It is time to change the way menstruation research is funded around the world

Menopausal Hormone Therapy: Changing the Menopause Story, Rejuvenating the Effects of Older Women’s Health

Between 45 and 55 years old is the time when menopause occurs. It can happen for a variety of reasons, including disease, natural causes or the result of treatment. Hormone therapy can be used to replenish some hormones that are lost during menopause like oestrogen and progesterone. In 2002 the results of an influential study by the Women’s Health Initiative changed how many women and health-care providers see hormone therapy. One of the study’s findings was that people who had been through menopause and who were taking oestrogen and a synthetic form of progesterone had a slightly elevated risk of breast cancer, heart attack and stroke. Globally, prescriptions for menopause-related hormone therapy dropped sharply. After studies made it clear that the original findings were too limited, numbers were hard to recover from. There’s still a message that researchers and clinicians don’t know that long-term benefits of hormone therapy outweigh the risks for patients who might benefit from it.

Subsequent work highlighted the substantial limitations and misinterpretation of the findings; data from subsets of participants in the WHI and other trials even revealed contradictory findings, including lowered risk of heart disease and death associated with hormone therapy, and decreased rates of breast cancer for those taking oestrogen-only therapy. Scientists are attempting to set the record straight.

Beyond menopause symptoms, there are benefits that could outweigh any risks. Data since the late 1980s solidly back the use of menopausal hormone therapy to prevent osteoporosis in all age groups. “The big thing that was missed in this whole WHI story was the benefit of oestrogen for fracture,” says Davis. She has been investigating whether supplemental testosterone could also protect bones after menopause.

The equation is more complicated for heart disease. Evidence supports the idea that the therapy could prevent the disease. But, in people with vascular disease, researchers say, the therapy might worsen the condition. There are also emerging hints that well-timed therapy can benefit brain health.

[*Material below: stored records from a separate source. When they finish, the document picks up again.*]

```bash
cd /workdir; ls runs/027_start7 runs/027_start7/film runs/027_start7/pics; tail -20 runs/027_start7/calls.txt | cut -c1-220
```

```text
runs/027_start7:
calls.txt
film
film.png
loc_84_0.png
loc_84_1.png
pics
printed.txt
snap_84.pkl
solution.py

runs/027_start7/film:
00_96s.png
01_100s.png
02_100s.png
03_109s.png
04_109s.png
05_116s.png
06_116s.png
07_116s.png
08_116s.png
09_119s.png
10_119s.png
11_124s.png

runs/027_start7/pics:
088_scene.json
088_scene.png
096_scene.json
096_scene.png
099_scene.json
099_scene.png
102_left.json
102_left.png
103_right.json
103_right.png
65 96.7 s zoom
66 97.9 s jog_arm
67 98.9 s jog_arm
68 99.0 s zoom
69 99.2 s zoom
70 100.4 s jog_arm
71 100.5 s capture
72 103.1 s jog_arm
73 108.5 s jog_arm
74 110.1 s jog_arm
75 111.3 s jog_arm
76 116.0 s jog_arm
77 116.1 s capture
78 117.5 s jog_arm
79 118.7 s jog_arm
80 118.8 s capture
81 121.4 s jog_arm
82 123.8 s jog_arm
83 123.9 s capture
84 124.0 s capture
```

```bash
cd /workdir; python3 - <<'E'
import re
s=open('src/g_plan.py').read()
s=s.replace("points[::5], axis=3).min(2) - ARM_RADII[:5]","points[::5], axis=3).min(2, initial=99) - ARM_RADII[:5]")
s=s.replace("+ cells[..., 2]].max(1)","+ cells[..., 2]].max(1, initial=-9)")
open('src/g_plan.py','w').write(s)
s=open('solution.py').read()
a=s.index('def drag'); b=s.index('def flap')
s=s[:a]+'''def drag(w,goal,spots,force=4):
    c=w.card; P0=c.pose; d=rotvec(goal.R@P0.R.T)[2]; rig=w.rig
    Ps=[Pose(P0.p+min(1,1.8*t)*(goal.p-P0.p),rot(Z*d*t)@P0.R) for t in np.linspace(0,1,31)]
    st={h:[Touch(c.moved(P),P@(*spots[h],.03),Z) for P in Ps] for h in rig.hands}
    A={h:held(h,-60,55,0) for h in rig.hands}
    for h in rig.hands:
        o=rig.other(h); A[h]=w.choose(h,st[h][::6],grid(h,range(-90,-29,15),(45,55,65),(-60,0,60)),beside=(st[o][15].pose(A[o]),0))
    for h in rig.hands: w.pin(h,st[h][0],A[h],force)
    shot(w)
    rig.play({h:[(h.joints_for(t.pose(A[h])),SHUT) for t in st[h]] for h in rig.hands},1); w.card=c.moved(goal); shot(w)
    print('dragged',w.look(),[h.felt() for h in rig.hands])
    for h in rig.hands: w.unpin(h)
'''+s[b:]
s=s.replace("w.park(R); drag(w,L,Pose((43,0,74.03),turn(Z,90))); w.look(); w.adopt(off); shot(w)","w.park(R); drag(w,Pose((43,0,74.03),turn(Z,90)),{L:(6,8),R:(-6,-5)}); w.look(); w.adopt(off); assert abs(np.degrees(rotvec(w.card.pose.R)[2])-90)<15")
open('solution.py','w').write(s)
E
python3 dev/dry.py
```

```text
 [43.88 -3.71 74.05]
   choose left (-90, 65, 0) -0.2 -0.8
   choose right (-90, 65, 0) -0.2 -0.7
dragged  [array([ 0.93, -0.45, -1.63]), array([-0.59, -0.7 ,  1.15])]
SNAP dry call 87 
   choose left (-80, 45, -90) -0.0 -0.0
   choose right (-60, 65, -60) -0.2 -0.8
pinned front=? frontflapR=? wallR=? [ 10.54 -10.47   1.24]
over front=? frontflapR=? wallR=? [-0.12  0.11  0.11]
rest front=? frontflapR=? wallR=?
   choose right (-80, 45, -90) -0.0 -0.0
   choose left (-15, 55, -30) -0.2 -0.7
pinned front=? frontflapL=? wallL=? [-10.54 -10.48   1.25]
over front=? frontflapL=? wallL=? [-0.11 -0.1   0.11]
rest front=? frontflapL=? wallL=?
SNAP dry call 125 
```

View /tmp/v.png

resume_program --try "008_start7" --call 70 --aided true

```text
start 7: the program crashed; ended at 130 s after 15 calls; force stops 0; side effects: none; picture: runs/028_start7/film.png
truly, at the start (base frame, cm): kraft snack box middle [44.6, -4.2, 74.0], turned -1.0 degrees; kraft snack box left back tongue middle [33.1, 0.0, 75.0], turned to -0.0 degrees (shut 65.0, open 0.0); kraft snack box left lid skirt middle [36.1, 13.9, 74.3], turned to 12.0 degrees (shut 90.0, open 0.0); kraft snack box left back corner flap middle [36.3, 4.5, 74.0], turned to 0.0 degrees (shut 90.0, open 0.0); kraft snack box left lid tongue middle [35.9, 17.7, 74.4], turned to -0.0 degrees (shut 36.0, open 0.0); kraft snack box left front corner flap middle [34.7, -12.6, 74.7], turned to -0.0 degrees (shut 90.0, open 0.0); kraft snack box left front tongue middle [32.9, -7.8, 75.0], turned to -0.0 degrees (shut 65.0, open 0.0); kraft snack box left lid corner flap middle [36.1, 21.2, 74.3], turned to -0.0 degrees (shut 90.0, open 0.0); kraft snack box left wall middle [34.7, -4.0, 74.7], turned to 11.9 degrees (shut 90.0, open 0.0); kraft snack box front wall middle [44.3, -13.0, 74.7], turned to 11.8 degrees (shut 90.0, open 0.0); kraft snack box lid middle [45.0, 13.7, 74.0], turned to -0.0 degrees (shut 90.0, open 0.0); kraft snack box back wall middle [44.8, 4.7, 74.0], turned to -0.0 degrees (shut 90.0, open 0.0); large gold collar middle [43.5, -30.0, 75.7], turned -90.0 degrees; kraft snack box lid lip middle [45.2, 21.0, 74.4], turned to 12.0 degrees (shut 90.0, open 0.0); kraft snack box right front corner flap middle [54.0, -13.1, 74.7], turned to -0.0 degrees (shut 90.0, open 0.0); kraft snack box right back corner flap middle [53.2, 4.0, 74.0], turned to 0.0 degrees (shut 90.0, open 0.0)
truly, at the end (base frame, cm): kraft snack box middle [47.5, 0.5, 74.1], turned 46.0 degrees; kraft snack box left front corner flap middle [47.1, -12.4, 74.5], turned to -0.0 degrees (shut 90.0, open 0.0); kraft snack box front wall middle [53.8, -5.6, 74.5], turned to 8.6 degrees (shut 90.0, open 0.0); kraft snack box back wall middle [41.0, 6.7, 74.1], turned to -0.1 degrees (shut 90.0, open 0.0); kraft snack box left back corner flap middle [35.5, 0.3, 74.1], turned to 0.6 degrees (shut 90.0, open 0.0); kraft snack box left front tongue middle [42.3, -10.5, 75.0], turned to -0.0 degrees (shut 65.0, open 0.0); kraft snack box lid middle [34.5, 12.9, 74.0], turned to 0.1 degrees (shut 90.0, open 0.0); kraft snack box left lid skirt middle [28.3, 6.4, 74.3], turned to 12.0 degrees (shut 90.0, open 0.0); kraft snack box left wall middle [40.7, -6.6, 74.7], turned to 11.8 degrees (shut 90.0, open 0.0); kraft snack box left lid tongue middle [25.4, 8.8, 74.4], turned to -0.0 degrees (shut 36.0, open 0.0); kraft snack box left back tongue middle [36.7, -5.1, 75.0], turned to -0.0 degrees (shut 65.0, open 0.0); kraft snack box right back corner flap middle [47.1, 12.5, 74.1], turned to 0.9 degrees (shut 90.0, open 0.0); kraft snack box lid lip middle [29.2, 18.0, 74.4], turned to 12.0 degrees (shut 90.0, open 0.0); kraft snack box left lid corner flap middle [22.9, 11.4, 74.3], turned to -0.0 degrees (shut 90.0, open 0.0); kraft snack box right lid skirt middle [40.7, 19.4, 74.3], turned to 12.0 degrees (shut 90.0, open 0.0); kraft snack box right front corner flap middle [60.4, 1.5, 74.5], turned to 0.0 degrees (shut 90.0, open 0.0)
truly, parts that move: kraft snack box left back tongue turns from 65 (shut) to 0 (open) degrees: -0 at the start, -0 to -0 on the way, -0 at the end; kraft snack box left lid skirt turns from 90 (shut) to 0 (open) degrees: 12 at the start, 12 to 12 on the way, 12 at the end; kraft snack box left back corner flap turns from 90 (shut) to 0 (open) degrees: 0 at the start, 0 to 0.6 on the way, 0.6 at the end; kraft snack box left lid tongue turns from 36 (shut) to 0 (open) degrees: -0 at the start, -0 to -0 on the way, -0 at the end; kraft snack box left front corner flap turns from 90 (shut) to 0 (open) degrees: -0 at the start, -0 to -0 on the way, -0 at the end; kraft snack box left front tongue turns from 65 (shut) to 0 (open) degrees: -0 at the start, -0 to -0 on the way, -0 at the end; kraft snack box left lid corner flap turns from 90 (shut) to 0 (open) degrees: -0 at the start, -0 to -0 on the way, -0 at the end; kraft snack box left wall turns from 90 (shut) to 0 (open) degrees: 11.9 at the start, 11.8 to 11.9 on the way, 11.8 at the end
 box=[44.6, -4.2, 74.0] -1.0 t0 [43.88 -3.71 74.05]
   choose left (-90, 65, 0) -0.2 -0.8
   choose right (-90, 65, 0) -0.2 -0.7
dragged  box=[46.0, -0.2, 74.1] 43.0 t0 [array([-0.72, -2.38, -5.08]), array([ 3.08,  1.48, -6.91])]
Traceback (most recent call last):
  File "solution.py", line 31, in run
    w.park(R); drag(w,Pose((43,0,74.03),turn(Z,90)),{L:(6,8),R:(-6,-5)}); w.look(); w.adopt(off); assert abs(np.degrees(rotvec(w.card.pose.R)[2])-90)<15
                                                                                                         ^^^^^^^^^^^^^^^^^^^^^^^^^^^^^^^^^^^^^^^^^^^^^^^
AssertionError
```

The therapy’s benefits and risks are unknown at the moment. I could give you any story that you want to hear, depending on how you slice and dice it. She is concerned that researchers don’t understand the nuances and limitations of the data.

When the ovaries fail, says Renee Wegrzyn, director of the Advanced Research Projects Agency for Health (ARPA-H), a government agency tasked with steering the White House Initiative on women’s health, “there are a lot of chronic health conditions associated with that”. Some scientists think that the ovaries should remain functioning indefinitely.

Still, some specialists point out, replacing hormones might not be enough. The ovaries make a wide range of reproductive hormones, including oestrogen, progesterone and eggs. A reproductive endocrinologist at Columbia University in New York, Zev Williams says that small organs send chemical signals to the body, driving many of the health benefits.

Wearable sensors, as well as implantable bioelectronic devices, could help to identify the optimal window for starting hormone therapy by tracking hormone levels in real time. Doctors caution against using therapy during perimenopause because of the risks of high combined hormone levels during erratic natural fluctuations. One day, these devices might even dispense hormones on an as-needed basis.

What are the largest health-research funders trying to tell us about the menopause they’re doing? A Nature’s first five years of research

Nature asked the world’s largest health-research funders what they are doing to study a life stage experienced by half of humanity. Here are the things they told us.

There’s an increase in the number of health professionals that are interested in being certified to treat menopause. In the United States between 2022 and 2024, for example, there was a fivefold increase in people applying to take the certification exam of the Menopause Society, a non-profit organization in Pepper Pike, Ohio.

The initiatives need to be better known. On the funding side, perhaps one of the more surprising things is that, so far, few funders seem to be following in the NIH’s footsteps.

Establishing a separate category of research might seem arcane, but it is unambiguously a sign that funders consider menopause to be a priority. It helps researchers know how much money is available and how they can apply, as well as giving them a way to track the money spent in the past.

The US Advanced Research Projects Agency for Health focuses on high risk, highreward topics and has two menopause projects worth $13.5 million with one to extend ovarian function and lifespan and the other to develop ovarian implants to prevent diseases associated with menopause.